Anal fissures are known to create immense pain from small tears along the moist tissue line of the anus.
These tears make anyone dread going to the bathroom as they can leave tissue paper bloody. Seeing blood is alarming for anyone. However, the nature of your anal fissure will dictate what kind of anal fissure treatment you need to heal properly.
After all, not all anal fissures are the same.
There are various reasons for how they occur and develop, which is why certain classifications exist for anal fissures. These classifications help doctors to diagnose your anal fissure easier. In turn, knowing these classifications might help you as well.
See below the various classifications of anal fissures, so you can identify and get proper treatment!
The Classifications for Anal Fissures
When classifying anal fissures, it comes down to identifying certain characteristics of the conditions. For the most part, it means considering the etiology (the cause/origin), location, and duration of symptoms of your anal fissure.
Etiology-Based Anal Fissures
These types of anal fissures are typically from an external occurrence. However, it depends on how it happened, which is why these are split into primary and secondary anal fissures. Here are the two subtypes down below.
- Primary anal fissures: These anal fissures are caused by local trauma that ranges from hard stools, prolonged diarrhea, vaginal delivery, repetitive injury, or penetration. These anal fissures are also classified as usually posterior and anterior.

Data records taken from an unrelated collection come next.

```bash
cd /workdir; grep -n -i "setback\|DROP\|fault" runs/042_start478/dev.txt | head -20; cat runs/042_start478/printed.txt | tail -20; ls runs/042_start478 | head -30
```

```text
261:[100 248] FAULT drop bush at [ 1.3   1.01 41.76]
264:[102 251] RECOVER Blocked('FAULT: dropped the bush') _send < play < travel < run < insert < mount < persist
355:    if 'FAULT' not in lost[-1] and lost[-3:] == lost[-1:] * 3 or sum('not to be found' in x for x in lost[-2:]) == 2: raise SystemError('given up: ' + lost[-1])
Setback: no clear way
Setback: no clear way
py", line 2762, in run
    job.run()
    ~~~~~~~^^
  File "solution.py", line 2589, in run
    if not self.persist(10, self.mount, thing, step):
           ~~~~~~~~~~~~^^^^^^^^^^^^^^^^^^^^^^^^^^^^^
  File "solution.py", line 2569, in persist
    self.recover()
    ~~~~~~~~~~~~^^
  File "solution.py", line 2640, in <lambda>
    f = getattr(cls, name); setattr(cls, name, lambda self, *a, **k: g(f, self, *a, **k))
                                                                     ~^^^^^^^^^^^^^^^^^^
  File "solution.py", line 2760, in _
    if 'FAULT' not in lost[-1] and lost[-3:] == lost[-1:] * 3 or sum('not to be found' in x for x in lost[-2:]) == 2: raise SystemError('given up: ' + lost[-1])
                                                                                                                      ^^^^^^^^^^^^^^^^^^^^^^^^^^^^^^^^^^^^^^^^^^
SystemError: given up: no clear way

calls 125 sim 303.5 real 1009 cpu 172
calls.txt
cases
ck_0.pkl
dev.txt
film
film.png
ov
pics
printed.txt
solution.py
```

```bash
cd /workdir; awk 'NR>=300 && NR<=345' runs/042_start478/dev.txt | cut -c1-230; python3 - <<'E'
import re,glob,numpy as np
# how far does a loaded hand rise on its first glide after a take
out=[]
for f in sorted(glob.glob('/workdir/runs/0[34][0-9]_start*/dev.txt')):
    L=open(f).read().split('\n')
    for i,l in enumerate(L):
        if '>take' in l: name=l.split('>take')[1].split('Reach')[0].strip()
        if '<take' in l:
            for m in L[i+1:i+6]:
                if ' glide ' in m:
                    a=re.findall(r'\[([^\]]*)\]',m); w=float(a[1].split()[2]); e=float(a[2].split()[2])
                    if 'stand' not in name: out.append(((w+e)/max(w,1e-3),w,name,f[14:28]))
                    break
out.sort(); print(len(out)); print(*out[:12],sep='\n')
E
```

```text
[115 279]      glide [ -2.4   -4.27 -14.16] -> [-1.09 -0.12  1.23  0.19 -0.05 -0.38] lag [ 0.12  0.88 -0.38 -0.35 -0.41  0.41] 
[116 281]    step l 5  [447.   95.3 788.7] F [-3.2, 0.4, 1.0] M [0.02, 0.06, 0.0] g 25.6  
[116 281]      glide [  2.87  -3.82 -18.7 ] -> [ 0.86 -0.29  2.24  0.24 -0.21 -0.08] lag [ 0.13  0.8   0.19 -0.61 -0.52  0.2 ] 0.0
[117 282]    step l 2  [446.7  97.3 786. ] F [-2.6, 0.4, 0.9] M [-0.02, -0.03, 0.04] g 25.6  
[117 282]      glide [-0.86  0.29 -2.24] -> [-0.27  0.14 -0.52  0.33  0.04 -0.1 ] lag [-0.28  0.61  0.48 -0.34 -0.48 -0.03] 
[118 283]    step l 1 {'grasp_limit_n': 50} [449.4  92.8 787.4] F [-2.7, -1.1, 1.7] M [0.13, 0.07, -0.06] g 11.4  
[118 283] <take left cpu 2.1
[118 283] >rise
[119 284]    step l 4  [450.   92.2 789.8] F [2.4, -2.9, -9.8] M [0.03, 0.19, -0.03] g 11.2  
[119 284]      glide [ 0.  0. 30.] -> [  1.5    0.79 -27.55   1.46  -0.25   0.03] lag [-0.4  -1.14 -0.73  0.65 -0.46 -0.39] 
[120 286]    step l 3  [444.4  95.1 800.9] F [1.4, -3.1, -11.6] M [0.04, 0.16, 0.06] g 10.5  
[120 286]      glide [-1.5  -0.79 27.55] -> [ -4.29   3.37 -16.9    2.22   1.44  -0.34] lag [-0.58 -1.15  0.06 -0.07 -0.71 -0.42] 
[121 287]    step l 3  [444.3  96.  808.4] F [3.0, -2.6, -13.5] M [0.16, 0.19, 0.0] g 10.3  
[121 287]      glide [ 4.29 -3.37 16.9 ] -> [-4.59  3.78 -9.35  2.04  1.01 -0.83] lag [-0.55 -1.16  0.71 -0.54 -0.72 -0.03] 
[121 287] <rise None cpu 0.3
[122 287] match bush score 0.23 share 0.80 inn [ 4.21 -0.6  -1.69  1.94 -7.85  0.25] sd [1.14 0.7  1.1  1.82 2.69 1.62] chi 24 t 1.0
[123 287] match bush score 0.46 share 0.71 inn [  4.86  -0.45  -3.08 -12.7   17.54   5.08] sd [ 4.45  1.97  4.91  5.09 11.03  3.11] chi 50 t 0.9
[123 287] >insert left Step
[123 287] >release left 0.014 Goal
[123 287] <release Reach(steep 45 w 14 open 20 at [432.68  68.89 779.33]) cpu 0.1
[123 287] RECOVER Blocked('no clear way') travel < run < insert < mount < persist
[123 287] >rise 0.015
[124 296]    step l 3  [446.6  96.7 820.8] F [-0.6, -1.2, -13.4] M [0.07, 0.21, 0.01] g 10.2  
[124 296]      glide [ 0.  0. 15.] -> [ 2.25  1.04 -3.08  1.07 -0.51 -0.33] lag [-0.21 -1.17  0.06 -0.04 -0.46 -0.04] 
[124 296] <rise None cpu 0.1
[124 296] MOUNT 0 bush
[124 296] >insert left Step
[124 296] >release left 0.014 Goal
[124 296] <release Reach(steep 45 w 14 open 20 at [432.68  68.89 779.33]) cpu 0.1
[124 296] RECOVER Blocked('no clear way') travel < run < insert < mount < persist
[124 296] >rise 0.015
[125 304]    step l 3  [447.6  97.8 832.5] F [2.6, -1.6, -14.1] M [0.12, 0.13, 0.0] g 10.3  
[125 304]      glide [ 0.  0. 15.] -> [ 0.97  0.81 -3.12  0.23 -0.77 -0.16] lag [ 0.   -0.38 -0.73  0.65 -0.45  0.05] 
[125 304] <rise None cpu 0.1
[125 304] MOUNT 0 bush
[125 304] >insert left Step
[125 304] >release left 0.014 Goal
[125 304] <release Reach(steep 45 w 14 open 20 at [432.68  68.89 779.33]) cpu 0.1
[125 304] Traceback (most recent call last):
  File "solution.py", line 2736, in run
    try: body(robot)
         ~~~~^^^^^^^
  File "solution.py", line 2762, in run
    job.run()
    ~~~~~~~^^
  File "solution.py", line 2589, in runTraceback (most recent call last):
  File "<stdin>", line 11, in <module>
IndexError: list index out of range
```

- Secondary anal fissures: These anal fissures are unlike primary ones due to previous surgical procedures in the anal area, along with other conditions being the culprit. These include inflammatory bowel disease, tuberculosis, sarcoidosis, HIV/AIDS, and syphilis. Typically, these are multiple and lateral in position.
Location of Anal Fissures
There are two locations where anal fissures can occur. Posterior anal fissures are in the posterior midline (back) of the anus. These anal fissures are rather common since around 85-90% of people have this particular one. Meanwhile, anterior anal fissures are rather uncommon in comparison. It amounts to approximately 10-15% of cases, which they’re typically found occurring in the anterior midline (front). In some rare cases, some people have them in both locations. However, fissures found elsewhere – off to the side – usually indicate possible diseases. That’s why knowing where anal fissures are important. It can help narrow down what your condition could be and how to treat it properly.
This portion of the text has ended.